Landscape architects Eden and Will Martin of GroundView LLC won the

prestigious HONOR Award at the awards gala held on May 1 for the design

of  Chuckie Harris Park

in East Somerville, which opened in July 2013. Called “a quiet

revolution in playground design” by WBUR, the park is centered around a

‘Mountain’ design concept, as chosen by the community, that recalls East

Somerville’s historic Mount Benedict. The ‘mountain’ has a giant slide,

climbing equipment and Americans with Disabilities Act (ADA) compliant

paths. Chuckie Harris Park also has a rain-style water-play feature that

doubles as a movie screen; riding toys in the play area designed to

look like Ford Edsels, which were built around the corner at Assembly

Square; seven new community garden plots; and a bocce court that

celebrates the new Americans who immigrated to East Somerville.

In addition to being a unique playground, the park incorporates

innovative sustainability features, capturing rainwater that flows into a

rain garden filled with plants, and water from the water-wall play

structure goes into underground pipes that passively water the street

trees. Chuckie Harris Park was funded through the federal Housing and

Urban Development, Community Development Block Grant Funds and a

Massachusetts Division of Conservation Services PARC grant.

Quincy Street Open Space,

which opened in January 2013, earned a Merit Award for landscape

analysis and planning for architects Weston Sampson and Cheri Ruane of

Spurr Design Studios and Wanted LLC. Located outside of Union Square

between Somerville Avenue and Summer Street, this project transformed a

city-owned “urban wild” created in 1989 through the Somerville

Conservation Commission, and tended to by neighbors, into a 5,000 square

foot sustainable woodland park.
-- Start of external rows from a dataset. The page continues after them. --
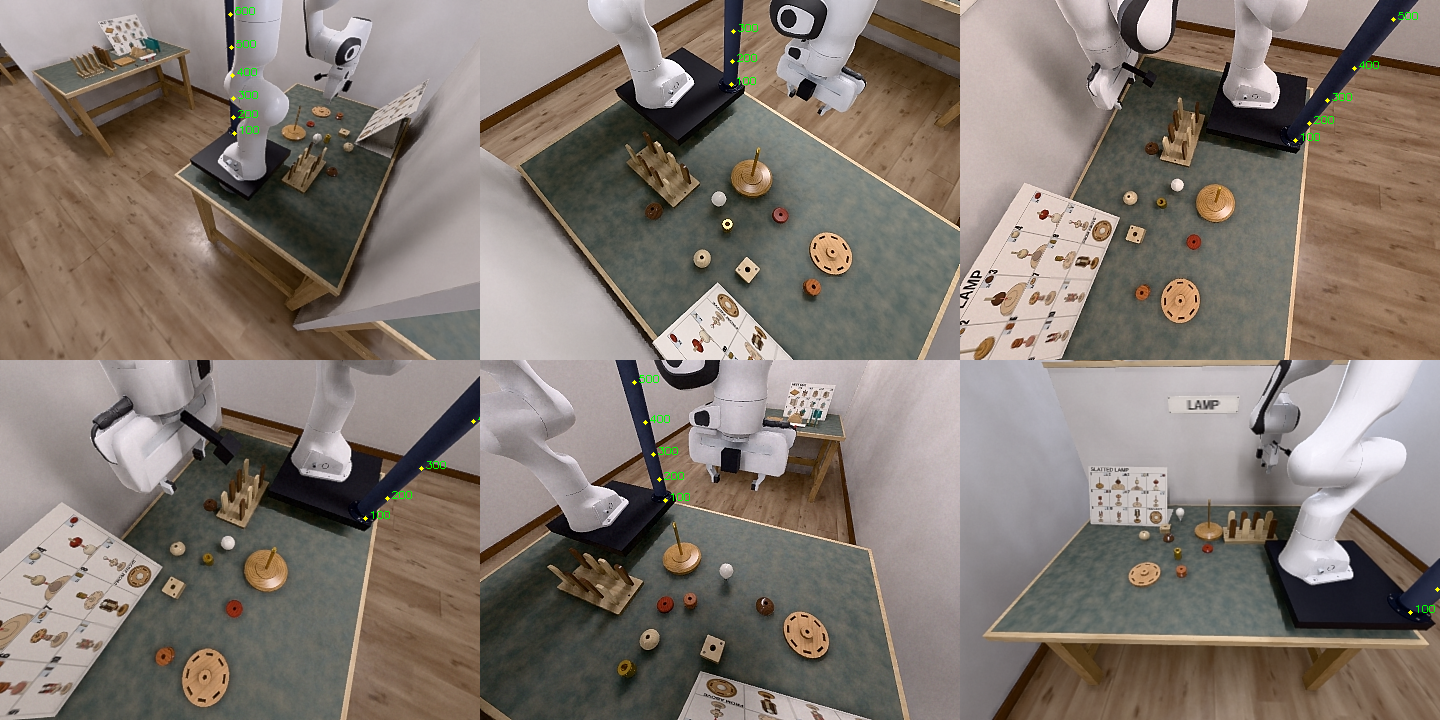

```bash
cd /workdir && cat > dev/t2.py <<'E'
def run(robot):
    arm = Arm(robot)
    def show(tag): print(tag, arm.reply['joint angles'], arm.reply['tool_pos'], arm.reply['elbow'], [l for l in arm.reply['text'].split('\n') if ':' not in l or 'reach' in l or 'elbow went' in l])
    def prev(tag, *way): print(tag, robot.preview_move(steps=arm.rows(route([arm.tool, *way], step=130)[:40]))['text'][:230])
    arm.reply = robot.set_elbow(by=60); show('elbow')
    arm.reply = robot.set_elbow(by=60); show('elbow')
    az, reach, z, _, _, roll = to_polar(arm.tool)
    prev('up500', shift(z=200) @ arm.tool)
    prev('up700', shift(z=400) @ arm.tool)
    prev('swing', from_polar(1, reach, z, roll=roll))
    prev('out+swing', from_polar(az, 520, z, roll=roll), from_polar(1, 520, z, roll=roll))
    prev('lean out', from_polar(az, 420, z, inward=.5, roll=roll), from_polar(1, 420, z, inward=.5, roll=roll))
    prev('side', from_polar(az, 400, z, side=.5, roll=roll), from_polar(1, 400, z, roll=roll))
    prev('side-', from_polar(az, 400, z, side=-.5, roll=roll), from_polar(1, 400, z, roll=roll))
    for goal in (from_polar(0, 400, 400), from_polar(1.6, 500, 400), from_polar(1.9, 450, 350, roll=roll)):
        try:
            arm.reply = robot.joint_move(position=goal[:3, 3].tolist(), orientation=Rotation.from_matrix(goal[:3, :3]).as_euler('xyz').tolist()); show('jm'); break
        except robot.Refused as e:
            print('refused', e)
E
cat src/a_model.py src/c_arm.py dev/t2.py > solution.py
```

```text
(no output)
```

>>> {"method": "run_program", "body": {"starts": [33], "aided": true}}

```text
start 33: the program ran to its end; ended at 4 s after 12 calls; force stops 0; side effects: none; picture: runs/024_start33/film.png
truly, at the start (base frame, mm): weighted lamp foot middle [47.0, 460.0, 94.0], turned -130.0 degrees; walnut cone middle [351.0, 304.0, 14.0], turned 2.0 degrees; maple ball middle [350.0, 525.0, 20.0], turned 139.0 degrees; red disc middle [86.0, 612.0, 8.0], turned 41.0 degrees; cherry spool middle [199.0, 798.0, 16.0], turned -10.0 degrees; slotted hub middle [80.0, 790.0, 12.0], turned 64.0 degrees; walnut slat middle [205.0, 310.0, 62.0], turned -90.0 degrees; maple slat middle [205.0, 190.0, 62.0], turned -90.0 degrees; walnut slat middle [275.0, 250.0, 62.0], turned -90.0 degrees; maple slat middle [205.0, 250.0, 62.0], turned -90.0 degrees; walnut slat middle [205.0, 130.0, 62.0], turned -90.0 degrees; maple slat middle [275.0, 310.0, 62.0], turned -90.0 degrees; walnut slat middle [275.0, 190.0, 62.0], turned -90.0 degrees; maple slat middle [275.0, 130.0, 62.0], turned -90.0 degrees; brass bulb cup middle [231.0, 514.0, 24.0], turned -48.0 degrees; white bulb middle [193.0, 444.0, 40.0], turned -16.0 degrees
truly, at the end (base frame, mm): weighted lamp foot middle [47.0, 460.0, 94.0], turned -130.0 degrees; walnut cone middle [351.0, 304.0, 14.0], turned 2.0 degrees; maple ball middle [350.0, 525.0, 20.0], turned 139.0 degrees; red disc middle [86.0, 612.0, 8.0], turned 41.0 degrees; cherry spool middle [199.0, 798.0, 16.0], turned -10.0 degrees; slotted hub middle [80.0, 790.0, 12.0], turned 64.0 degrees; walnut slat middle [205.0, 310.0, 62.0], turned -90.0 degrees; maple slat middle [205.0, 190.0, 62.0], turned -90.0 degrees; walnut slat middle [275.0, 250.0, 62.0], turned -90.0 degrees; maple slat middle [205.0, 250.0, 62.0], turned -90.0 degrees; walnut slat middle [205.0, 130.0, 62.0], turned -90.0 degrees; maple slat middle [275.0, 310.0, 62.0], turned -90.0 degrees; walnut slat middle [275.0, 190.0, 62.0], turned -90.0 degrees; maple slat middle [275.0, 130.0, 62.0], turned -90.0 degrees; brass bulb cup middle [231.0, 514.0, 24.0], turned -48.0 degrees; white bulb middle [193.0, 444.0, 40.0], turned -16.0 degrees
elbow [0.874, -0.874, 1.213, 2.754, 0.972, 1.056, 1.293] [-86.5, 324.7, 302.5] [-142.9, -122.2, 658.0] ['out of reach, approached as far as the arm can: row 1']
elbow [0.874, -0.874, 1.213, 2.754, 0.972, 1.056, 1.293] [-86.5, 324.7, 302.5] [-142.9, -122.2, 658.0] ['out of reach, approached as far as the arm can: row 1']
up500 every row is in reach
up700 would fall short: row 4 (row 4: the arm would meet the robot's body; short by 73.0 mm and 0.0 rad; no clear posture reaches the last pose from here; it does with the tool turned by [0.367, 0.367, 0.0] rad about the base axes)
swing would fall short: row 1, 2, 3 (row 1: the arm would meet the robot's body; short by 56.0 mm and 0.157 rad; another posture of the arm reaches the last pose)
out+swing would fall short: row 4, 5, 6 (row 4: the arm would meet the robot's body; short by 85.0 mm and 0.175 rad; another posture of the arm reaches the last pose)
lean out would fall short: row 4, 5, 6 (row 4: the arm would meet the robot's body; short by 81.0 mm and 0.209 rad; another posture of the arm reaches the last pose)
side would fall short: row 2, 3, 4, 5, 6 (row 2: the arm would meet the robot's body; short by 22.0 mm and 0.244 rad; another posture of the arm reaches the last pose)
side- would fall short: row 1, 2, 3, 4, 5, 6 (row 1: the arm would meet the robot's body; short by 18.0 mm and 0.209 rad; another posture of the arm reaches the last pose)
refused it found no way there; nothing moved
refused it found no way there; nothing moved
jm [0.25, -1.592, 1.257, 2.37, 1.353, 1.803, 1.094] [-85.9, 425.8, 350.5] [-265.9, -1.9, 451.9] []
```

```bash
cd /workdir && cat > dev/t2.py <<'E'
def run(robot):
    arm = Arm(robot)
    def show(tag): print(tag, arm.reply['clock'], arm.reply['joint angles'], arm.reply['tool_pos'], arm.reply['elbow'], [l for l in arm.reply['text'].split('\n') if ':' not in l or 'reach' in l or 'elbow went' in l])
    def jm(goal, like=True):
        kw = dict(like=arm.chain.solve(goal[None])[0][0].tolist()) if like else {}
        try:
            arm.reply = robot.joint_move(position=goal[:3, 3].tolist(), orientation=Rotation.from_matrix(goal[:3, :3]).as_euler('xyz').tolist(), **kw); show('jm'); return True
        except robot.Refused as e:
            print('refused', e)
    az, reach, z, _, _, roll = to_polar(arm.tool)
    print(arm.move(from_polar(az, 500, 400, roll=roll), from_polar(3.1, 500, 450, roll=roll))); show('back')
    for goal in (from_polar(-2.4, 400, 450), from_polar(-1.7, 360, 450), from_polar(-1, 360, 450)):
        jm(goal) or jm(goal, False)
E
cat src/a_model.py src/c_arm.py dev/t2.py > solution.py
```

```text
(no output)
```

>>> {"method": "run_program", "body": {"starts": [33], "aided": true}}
Quincy Street Open Space features three

terraced levels of plantings, including plants that were part of the

original park and replanted after the renovation, and two ADA accessible

boardwalks.

The park also features, in lieu of the common park benches,

Adirondack-style chairs made from recycled milk jugs. Curbstone

originally stockpiled during renovations of Somerville Avenue were

reused to create terraces across the site, and despite intensive

plantings, no new irrigation system was installed. Instead, an existing

water spigot allows caretakers to water Quincy Street Open Space’s

plantings, and the park features a sustainable drainage system so that

no water runs off into the sewer system, but stays within the park.

Quincy Street Open Space was funded through Community Development Block

Grants.

At the awards gala, BSLA President Tim Nickerson also presented Mayor

Curtatone with the BSLA’s highest award, the Award of Excellence. In

presenting the award, Nickerson cited Mayor Curtatone’s “exemplary

support of landscape architecture through his visionary leadership in

community-based design, revitalization of public parks and open spaces,

extensive expansion of alternate modes of transportation, and growing

sustainable practices throughout Somerville, Massachusetts.”